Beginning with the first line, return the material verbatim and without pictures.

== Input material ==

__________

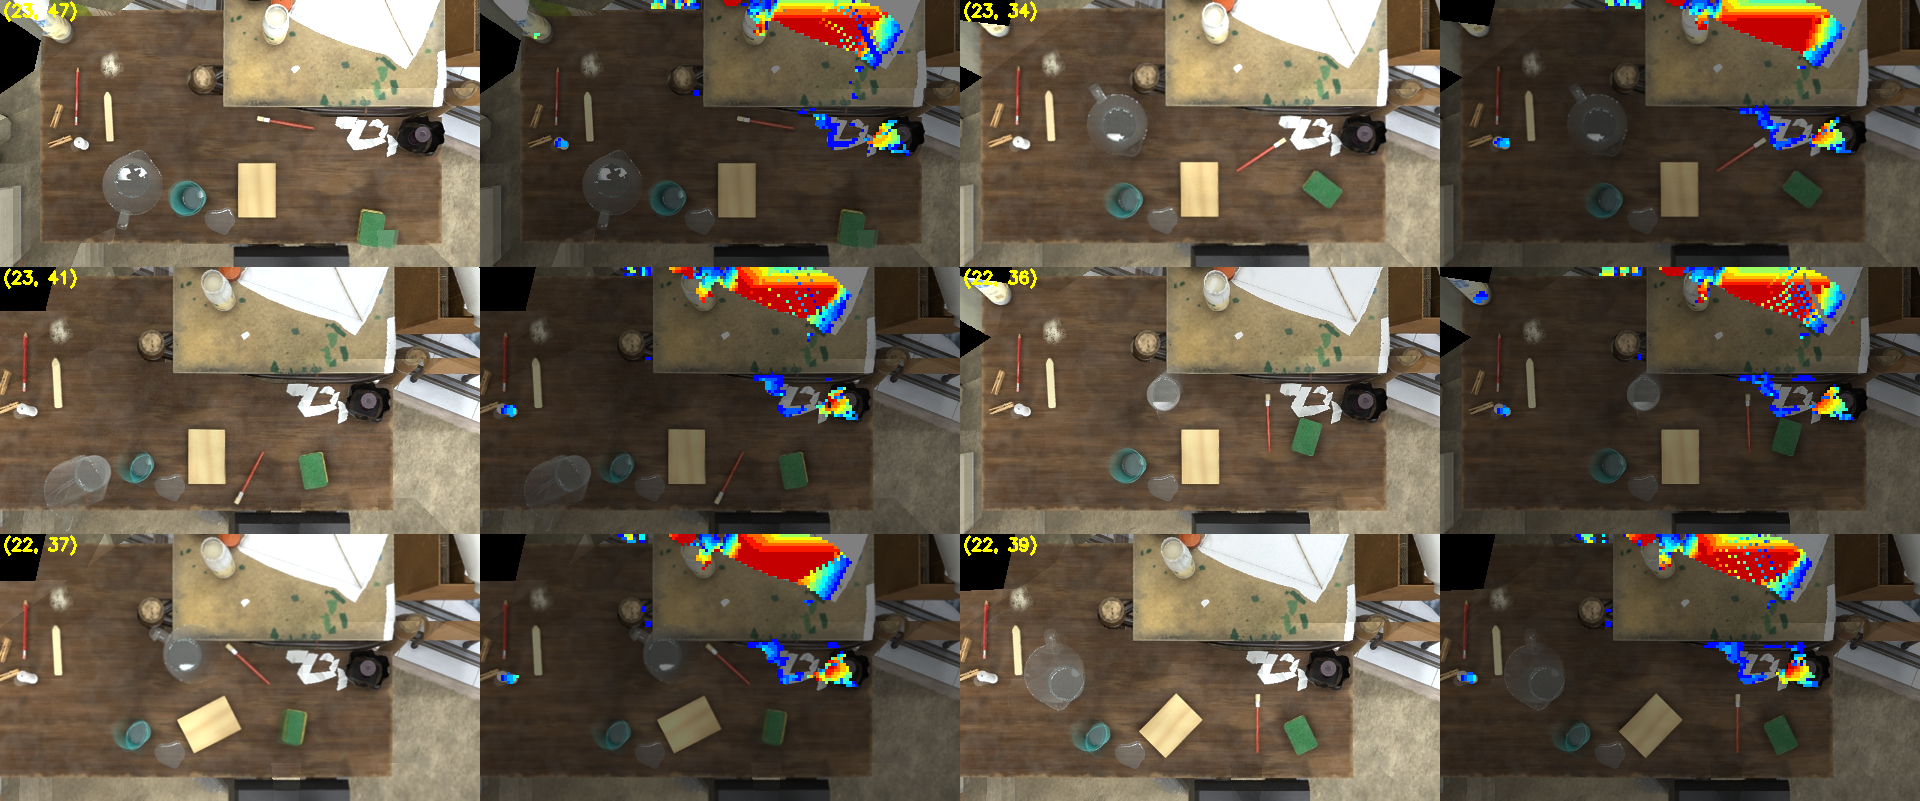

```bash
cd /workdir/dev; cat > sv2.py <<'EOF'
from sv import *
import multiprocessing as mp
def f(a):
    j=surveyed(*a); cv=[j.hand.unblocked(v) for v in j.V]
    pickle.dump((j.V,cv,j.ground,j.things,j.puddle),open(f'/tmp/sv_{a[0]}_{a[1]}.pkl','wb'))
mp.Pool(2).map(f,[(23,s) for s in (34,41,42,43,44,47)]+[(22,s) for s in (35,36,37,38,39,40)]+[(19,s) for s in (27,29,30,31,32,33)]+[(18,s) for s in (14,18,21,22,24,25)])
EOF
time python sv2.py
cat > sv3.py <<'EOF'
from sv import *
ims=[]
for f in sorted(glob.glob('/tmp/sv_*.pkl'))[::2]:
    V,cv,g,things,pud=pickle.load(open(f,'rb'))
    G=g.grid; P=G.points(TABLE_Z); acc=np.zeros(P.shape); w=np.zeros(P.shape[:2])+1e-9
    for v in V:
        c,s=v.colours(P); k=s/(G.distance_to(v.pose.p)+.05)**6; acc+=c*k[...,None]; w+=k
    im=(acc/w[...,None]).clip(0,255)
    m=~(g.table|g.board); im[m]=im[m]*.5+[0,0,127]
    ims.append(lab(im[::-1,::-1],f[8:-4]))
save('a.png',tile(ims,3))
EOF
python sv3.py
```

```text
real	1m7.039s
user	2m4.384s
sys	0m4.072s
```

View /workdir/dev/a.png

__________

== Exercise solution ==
```bash
cd /workdir/dev; cat > sv2.py <<'EOF'
from sv import *
import multiprocessing as mp
def f(a):
    j=surveyed(*a); cv=[j.hand.unblocked(v) for v in j.V]
    pickle.dump((j.V,cv,j.ground,j.things,j.puddle),open(f'/tmp/sv_{a[0]}_{a[1]}.pkl','wb'))
mp.Pool(2).map(f,[(23,s) for s in (34,41,42,43,44,47)]+[(22,s) for s in (35,36,37,38,39,40)]+[(19,s) for s in (27,29,30,31,32,33)]+[(18,s) for s in (14,18,21,22,24,25)])
EOF
time python sv2.py
cat > sv3.py <<'EOF'
from sv import *
ims=[]
for f in sorted(glob.glob('/tmp/sv_*.pkl'))[::2]:
    V,cv,g,things,pud=pickle.load(open(f,'rb'))
    G=g.grid; P=G.points(TABLE_Z); acc=np.zeros(P.shape); w=np.zeros(P.shape[:2])+1e-9
    for v in V:
        c,s=v.colours(P); k=s/(G.distance_to(v.pose.p)+.05)**6; acc+=c*k[...,None]; w+=k
    im=(acc/w[...,None]).clip(0,255)
    m=~(g.table|g.board); im[m]=im[m]*.5+[0,0,127]
    ims.append(lab(im[::-1,::-1],f[8:-4]))
save('a.png',tile(ims,3))
EOF
python sv3.py
```

```text
real	1m7.039s
user	2m4.384s
sys	0m4.072s
```

View /workdir/dev/a.png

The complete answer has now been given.